25. Temukan Tru!

173 40 17
                                    

Helikopter akhirnya terbang rendah di atap markas utama. Setelah memastikan burung besi itu mendarat dengan sempurna. Zan diikuti oleh Yin berlari menuju lift, tidak lagi memedulikan sambutan dari Ken.

Seakan bisa membaca pikiran anak buahnya. Ao berdiri di depan lift sambil menatap Zan dan Yin berlari ke arahnya tanpa ada rasa lelah, hanya kepanikan yang tergambar jelas di wajah mereka.

"Ao!" teriak Zan dari kejauhan.

Tanpa menunggu mereka berdua mengucapkan permintaannya, Ao meletakkan tangan kanan ke mesin pemindai dan menekan beberapa kombinasi angka. Pintu lift kemudian terbuka dalam kondisi kosong. Hanya ada lantunan musik bernada lembut yang terdengar menyambut penumpangnya.

"Motor BMW hitam, di parkiran A05." Ao melempar kunci yang ditangkap oleh Zan dengan baik. Tidak ada kalimat terima kasih atau kalimat lainnya yang terucap oleh mereka bertiga.

Zan dan Yin masuk ke dalam lift yang pintunya segera menutup dan meninggalkan Ao yang tidak lagi bisa menyembunyikan rasa cemasnya.

"Temukan dia!" Kalimat terakhir yang tertangkap oleh telinga mereka berdua sebelum pintu lift menutup sempurna dan meluncur turun ke area parkir.

Sampai di basement, mereka berlari menyusuri jejeran mobil berbagai merk dengan penerangan yang cukup untuk mencari kendaraan kecil di antara deretan mobil premium.

Sampai di A05, mereka berdua berdiri dalam diam menatap motor BMW hitam R1250 dengan tatapan kagum dan bersemangat, terutama Yin. Tidak ingin berlama-lama mengagumi motor keluaran terbaru itu, mereka berdua meraih helm yang sudah disiapkan di atas jok motor dan melaju keluar menuju keramaian.

Yin memacu kencang kendaran roda dua menyusuri keramaian jalan di ibu kota pada malam hari. Walau posisi Zan berada di jok penumpang, tetapi tidak sekali pun ia merasa risih duduk di belakang Yin dengan kedua tangan melingkar di pinggang kecilnya.

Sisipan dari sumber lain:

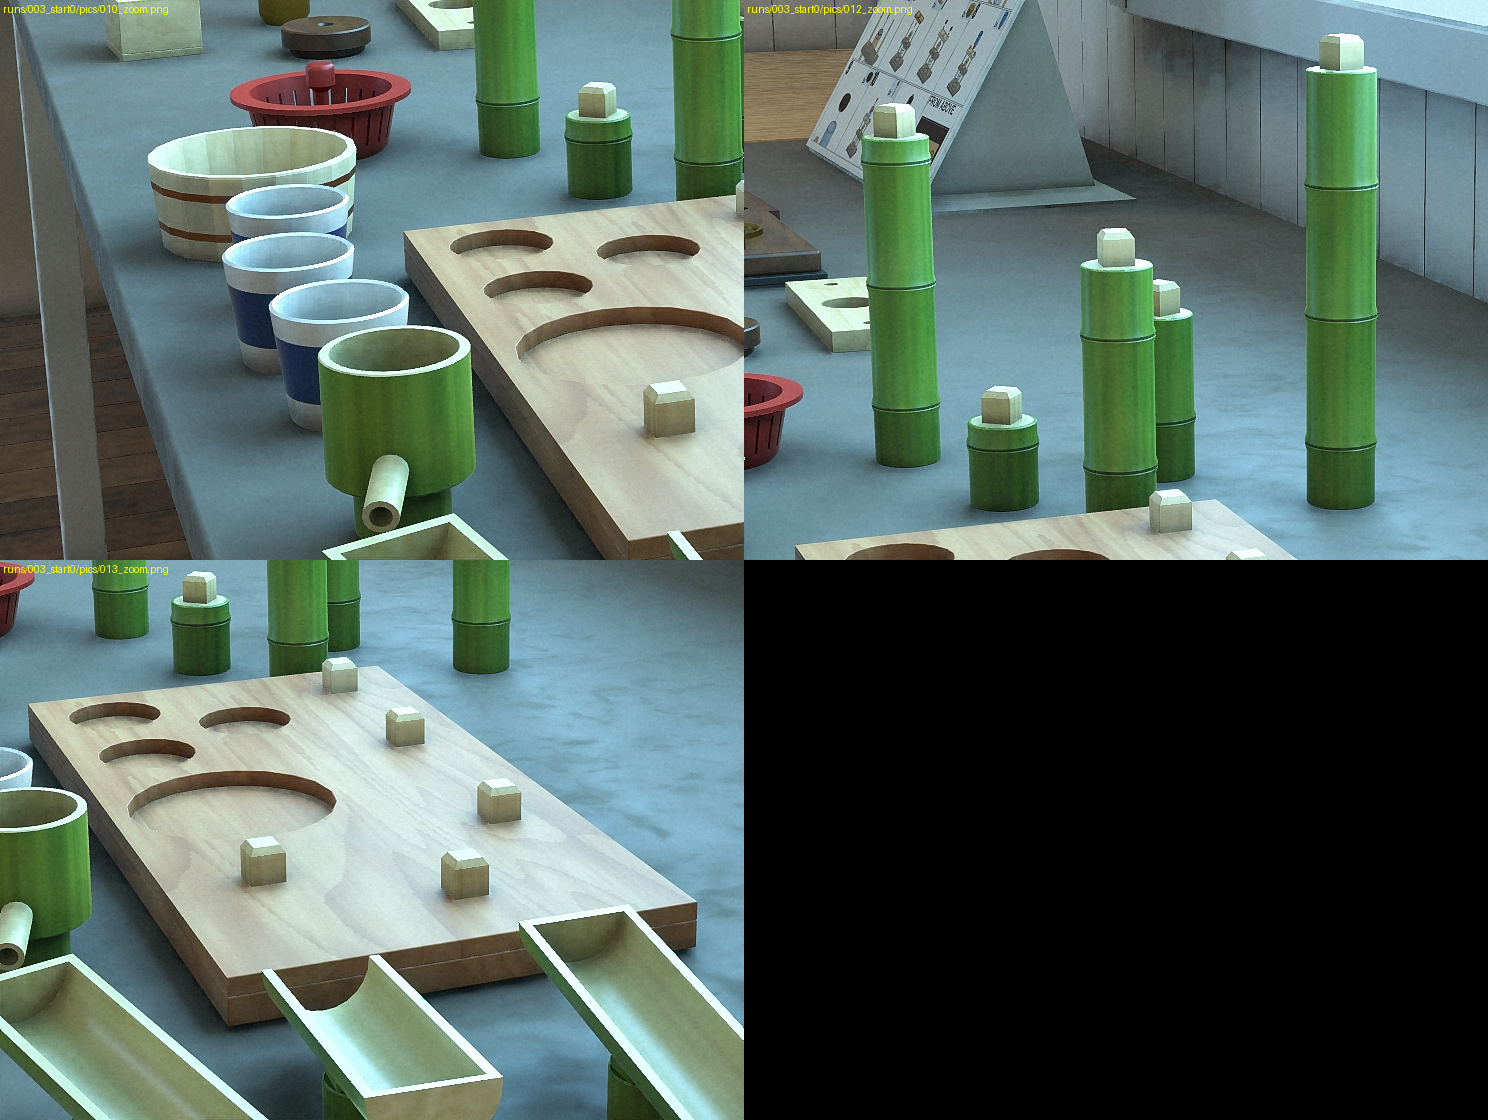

Bagaimanapun juga, perempuan tomboi itu jauh lebih lihai mengendarai semua jenis kendaraan bermesin dibandingkan dirinya. 

Melesat dengan kecepatan seratus kilometer per jam, ban motor terus melakukan manuver berkelok-kelok menghindari kendaraan lain yang terus menghalanginya menuju arena tempur yang baru saja mereka tinggalkan.

Lima belas menit dihabiskan di perjalanan dan kini mereka sampai di sebuah rumah yang terasa asing ketika dipandang dari depan. Berjalan tergesa-gesa melewati garis polisi, mereka diperbolehkan masuk setelah menunjukkan kartu identitas yang sudah disiapkan oleh Ao di bagasi motor.

Tidak lelah berlari, Zan terus memacu otot tungkainya mengelilingi rumah dengan bulir keringat terus terbentuk di wajah. Dia menurunkan kecepatan kaki saat mendengar suara erang kesakitan di hadapannya. Puluhan orang—baik pria maupun perempuan—tergeletak di lantai sambil menunggu ambulans datang menjemput mereka.

Mata Zan menyisir satu per satu orang—baik yang masih hidup atau sudah tiada—yang sebagian besar menggunakan pakaian serba hitam dan biru tua, warna khas keluarga Kieza. Setiap kali ia menemukan seseorang yang menggunakan baju serba hitam terbaring tidak bergerak di lantai, seketika itu juga jantungnya terasa melewatkan detaknya selama beberapa detik.

Tru, di mana kamu?

Di tempat terpisah, Yin berjalan menyusuri aula luas yang di langit-langitnya menggantung lampu kristal berkilau yang memberi warna kuning hangat ke seluruh ruangan. Namun, semua kehangatan itu berubah beku saat mata Yin beralih ke bagian dasar ruangan, di mana hanya ada darah dan tubuh tak bernyawa bergelimpangan di atas mewahnya marmer putih.

Berkali-kali Yin menahan air mata mengalir keluar saat melihat orang tidak dikenal tergeletak tak bernyawa. Dalam hatinya, dia terus berharap untuk tidak menemukan Tru dalam keadaan yang sama dengan mereka.